1. Kiesslich R, Fritsch J, Holtmann M, Koehler HH, Stolte M, Kanzler S, et al. Methylene blue-aided chromoendoscopy for the detection of intraepithelial neoplasia and colon cancer in ulcerative colitis. Gastroenterology 2003 ; 124 : 880-8.

2. Kornbluth A, Sachar DB. Ulcerative colitis practice guidelines in adults. American College of Gastroenterology, Practice parameters Committee. Am J Gastroenterol 1997 ; 42 : 711-4.

3. Bernstein CN, Shanahan F, Weinstein WM. Are we telling patients the truth about surveillance colonoscopy in ulcerative colitis  ? Lancet 1994 ; 343 : 71-4.

4. Befrits R, Ljung T, Jaramillo E, Rubio C. Low-grade dysplasia in extensive, long-standing inflammatory bowel disease : a follow-up study. Dis Colon Rectum 2002 ; 45 : 615-20.

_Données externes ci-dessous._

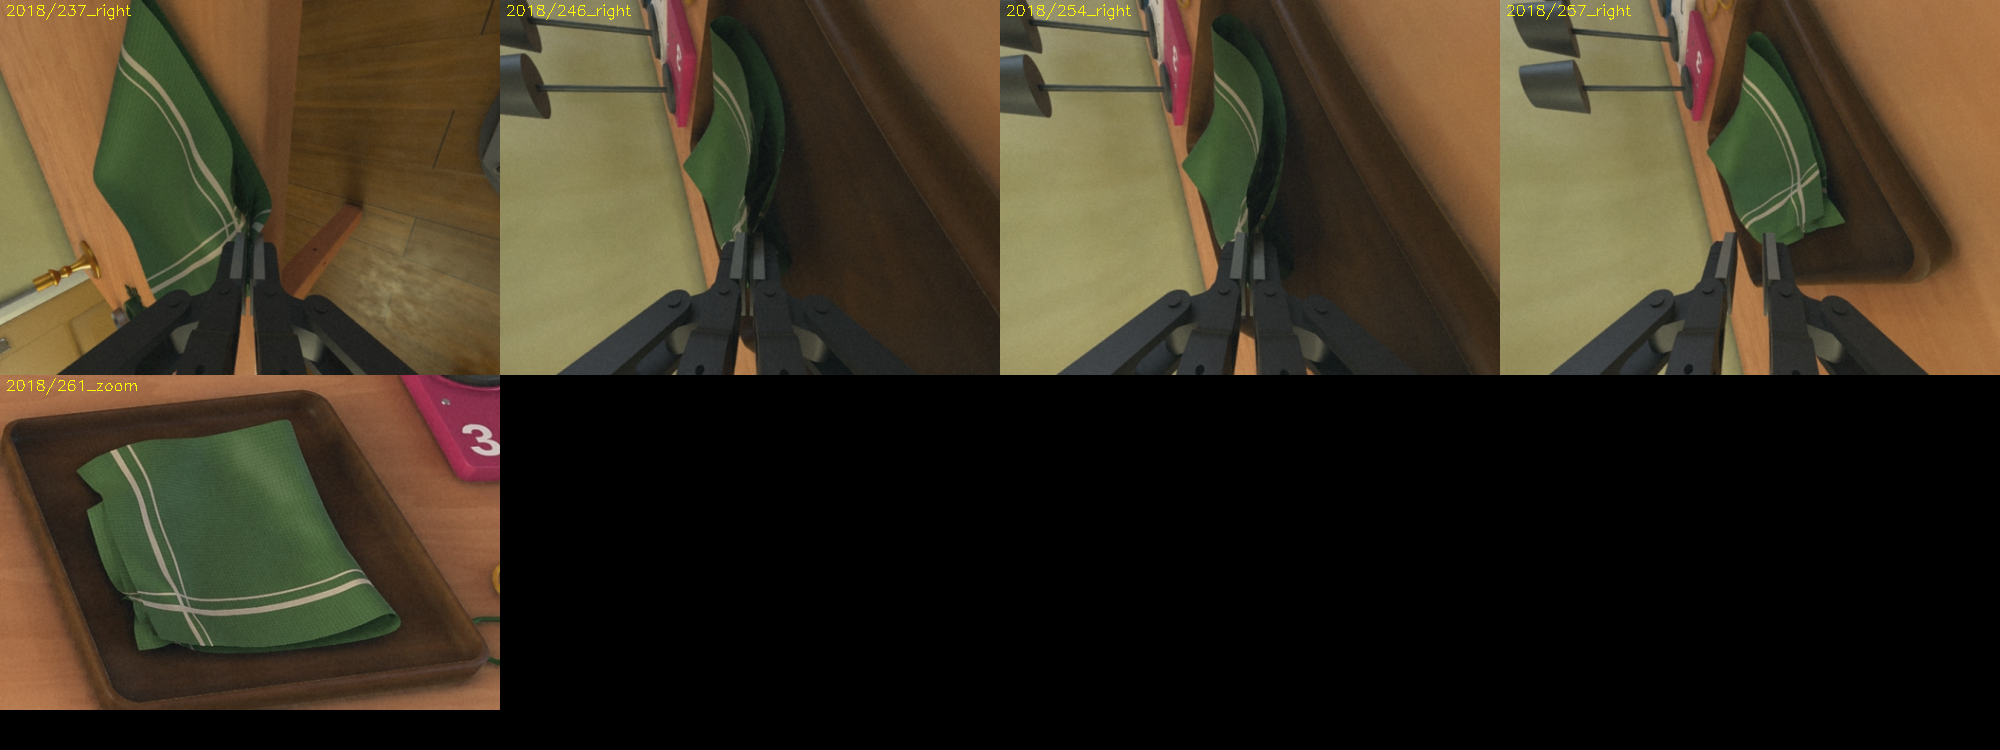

5. Engelsgjerd M, Farraye FA, Odze RD. Polypectomy may be adequate treatment for adenoma-like dysplastic lesions in chronic ulcerative colitis. Gastroenterology 1999 ; 117 : 1288-94.

6. Rubin PH, Friedman S, Harpaz N, Golgstein E, Weiser J, Schiller J, et al. Colonoscopic polypectomy in chronic colitis : conservative management after endoscopic resection of dysplastic polyps. Gastroenterology 1999 ; 117 : 1295-4.